Na última sexta-feira, 14, foi realizado no auditório do Tribunal de Justiça de Rondônia o XI Seminário Acadêmico do Curso de Mestrado Profissional Interdisciplinar em Direitos Humanos e Desenvolvimento da Justiça (DHJUS), oferecido pela Fundação Universidade Federal de Rondônia (Unir) em parceria com a Escola da Magistratura do Estado de Rondônia (Emeron). O tema do evento, coordenado pelo professor do DHJUS, Dr. Delson Xavier, foi o superencarceramento, abordado em uma sequência de palestras.

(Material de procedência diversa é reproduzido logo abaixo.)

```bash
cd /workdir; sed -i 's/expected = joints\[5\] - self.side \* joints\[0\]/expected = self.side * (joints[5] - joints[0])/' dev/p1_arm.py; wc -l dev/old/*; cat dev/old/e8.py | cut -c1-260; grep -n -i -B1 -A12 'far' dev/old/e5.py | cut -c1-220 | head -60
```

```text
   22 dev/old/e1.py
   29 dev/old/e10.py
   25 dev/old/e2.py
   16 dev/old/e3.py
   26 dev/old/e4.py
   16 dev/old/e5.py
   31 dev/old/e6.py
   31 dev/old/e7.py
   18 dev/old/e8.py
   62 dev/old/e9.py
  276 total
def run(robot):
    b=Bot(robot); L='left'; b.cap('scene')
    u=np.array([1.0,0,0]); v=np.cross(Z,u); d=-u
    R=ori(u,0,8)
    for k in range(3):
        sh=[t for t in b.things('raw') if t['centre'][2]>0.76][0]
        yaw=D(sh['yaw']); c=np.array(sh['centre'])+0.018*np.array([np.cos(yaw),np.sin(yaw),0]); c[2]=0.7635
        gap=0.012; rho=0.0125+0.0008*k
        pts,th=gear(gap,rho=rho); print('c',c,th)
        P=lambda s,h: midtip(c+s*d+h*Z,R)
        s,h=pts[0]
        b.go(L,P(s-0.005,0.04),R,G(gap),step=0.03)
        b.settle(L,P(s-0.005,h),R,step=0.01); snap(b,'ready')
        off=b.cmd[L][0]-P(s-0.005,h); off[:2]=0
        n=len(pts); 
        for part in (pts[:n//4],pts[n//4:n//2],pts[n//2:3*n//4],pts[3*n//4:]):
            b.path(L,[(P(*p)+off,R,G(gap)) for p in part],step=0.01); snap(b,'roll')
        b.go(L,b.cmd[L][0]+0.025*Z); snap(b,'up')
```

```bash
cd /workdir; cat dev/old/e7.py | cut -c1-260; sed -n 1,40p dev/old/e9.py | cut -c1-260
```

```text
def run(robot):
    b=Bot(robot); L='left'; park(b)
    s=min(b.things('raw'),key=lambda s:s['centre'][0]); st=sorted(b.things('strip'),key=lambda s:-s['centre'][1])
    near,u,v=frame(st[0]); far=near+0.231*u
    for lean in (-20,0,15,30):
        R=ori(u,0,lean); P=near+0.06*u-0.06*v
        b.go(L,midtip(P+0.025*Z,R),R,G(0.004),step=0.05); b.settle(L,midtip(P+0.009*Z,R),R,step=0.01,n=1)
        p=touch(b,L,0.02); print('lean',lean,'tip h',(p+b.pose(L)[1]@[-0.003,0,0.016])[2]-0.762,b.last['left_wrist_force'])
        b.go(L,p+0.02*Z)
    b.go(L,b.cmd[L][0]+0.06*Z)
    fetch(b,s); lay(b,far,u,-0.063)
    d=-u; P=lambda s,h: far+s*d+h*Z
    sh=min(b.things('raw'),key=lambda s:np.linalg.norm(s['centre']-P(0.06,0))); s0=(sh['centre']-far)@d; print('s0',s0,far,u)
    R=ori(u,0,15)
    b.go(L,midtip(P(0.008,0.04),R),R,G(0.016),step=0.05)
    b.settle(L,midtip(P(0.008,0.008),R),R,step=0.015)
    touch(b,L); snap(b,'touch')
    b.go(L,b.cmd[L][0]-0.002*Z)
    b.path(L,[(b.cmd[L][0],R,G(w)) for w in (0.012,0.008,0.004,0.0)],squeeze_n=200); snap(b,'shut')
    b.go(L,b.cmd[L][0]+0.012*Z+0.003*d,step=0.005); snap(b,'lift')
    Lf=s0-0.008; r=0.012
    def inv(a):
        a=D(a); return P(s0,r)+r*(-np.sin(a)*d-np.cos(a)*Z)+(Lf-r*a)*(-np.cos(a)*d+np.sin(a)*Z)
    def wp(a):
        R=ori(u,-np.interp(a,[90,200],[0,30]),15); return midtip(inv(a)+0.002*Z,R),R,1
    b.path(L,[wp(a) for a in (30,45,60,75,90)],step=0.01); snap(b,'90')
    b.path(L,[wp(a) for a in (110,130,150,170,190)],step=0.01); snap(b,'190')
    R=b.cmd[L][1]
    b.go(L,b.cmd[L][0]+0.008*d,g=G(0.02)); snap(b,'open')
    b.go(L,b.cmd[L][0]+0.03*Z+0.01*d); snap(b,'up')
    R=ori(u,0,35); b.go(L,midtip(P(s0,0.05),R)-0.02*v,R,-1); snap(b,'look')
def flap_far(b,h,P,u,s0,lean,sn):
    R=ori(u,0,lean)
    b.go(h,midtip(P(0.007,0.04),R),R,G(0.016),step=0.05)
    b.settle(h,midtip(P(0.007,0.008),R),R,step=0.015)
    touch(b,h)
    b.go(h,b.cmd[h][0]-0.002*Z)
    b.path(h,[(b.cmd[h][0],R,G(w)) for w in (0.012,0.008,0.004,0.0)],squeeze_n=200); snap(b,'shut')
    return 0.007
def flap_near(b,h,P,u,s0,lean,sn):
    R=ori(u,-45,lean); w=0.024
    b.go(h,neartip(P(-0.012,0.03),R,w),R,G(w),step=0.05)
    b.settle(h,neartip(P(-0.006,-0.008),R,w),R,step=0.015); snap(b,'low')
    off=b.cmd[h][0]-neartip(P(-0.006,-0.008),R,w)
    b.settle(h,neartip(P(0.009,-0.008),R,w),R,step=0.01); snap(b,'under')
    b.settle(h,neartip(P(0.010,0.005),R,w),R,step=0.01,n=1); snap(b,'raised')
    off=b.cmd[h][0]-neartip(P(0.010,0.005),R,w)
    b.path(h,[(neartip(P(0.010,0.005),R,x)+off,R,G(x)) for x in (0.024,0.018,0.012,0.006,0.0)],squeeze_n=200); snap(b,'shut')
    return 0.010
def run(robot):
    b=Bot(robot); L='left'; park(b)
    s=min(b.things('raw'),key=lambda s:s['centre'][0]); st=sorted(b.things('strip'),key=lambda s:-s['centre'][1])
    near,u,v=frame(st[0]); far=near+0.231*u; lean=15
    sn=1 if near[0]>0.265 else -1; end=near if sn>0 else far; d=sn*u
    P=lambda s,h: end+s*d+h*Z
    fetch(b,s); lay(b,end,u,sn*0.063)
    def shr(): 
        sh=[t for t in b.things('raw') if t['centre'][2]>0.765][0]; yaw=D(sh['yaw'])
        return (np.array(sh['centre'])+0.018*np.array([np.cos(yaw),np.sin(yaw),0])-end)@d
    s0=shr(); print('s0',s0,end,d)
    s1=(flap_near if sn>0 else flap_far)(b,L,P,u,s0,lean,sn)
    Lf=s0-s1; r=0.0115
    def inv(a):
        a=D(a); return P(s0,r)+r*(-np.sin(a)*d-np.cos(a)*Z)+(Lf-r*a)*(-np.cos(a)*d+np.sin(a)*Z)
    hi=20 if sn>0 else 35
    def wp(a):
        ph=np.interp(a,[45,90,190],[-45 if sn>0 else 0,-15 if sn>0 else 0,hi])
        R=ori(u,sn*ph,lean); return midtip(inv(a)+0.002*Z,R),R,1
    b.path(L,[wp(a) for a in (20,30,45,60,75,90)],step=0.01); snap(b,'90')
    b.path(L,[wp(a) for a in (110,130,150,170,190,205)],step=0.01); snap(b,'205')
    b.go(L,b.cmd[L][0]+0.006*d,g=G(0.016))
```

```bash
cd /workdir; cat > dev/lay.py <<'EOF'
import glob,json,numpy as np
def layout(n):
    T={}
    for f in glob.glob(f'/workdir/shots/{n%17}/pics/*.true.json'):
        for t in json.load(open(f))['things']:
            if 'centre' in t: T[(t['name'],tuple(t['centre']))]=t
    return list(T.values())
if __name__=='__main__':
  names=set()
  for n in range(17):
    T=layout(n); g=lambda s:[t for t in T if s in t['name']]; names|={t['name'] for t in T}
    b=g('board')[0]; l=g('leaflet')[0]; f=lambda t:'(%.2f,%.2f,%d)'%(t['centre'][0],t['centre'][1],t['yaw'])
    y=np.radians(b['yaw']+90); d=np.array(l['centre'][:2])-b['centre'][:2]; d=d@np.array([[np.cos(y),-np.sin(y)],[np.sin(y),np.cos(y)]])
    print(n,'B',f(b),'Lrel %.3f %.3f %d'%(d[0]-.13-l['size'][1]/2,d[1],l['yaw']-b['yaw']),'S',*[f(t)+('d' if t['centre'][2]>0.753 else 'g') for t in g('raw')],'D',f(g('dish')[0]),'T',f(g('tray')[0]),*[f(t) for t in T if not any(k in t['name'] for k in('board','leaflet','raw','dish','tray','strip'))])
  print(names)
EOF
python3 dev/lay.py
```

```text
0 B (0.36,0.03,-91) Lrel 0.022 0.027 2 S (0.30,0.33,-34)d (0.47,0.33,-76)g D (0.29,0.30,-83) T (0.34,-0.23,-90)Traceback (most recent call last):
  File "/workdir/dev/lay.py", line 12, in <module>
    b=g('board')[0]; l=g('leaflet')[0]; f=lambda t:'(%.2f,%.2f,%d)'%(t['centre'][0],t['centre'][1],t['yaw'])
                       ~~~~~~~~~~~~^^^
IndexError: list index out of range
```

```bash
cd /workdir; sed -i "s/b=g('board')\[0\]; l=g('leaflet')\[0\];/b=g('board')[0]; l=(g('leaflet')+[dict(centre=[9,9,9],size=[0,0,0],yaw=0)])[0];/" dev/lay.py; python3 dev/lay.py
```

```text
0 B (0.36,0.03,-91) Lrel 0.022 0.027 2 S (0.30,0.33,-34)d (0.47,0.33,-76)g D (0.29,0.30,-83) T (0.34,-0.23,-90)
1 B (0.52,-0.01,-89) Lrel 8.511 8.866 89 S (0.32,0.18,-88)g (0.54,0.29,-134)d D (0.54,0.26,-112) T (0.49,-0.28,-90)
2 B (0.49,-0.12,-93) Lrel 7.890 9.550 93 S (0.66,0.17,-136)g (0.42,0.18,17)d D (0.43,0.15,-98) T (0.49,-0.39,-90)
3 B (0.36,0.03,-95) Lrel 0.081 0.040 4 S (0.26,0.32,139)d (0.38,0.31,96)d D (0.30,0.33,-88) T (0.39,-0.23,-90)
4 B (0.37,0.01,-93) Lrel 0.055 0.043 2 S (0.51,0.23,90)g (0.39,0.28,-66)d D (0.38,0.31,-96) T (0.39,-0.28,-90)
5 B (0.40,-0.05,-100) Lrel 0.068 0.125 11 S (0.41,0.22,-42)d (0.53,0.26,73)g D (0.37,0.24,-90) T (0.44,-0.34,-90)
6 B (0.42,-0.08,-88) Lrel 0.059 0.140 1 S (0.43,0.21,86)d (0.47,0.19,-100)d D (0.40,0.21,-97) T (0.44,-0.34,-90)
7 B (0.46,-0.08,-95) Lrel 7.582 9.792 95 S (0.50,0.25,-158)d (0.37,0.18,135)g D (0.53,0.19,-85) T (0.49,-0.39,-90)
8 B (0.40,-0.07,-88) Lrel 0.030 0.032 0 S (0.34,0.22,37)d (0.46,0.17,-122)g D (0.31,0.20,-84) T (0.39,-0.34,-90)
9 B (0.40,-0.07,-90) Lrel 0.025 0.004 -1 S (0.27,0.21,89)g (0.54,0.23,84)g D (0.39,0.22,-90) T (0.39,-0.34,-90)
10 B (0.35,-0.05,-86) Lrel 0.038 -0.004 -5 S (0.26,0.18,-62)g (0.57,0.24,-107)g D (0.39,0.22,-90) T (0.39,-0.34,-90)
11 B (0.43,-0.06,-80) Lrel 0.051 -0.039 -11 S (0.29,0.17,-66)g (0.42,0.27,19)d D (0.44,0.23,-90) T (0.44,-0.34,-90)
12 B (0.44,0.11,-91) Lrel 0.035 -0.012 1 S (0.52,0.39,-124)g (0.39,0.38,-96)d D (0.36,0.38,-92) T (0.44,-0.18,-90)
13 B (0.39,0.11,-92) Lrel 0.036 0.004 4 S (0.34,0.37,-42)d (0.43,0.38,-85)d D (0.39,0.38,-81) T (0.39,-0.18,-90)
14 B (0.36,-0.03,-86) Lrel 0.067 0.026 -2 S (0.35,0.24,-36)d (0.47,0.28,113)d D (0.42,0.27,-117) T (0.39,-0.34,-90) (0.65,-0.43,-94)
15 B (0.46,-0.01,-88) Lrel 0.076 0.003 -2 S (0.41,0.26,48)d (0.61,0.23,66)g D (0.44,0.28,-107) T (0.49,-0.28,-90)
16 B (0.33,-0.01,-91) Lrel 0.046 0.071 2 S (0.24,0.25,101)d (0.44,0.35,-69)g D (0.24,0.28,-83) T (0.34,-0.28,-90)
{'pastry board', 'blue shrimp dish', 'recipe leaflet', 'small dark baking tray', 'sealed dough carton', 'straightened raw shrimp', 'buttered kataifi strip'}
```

O primeiro a falar foi o professor e coordenador do mestrado, Dr. Rodolfo Jacarandá, que palestrou sobre “Encarceramento, Crime e Direitos Humanos na Amazônia Ocidental Brasileira”. Ele iniciou destacando os maiores massacres na história prisional recente no Brasil de violência entre presos, como os das penitenciárias de Urso Branco e Ênio Pinheiro, em Porto Velho, que juntos contabilizaram 50 mortes. Ele aponta para uma tendência de alta nos números, a partir das 136 mortes no país em janeiro de 2017 e culminando nas 55 ocorridas em apenas um presídio de Manaus (AM), no mês passado. “As taxas e números no Brasil continuam crescendo, é a maior taxa de mortes em prisões da América do Sul, e a tendência é de alta pelas políticas penais atualmente em curso no país”, alerta.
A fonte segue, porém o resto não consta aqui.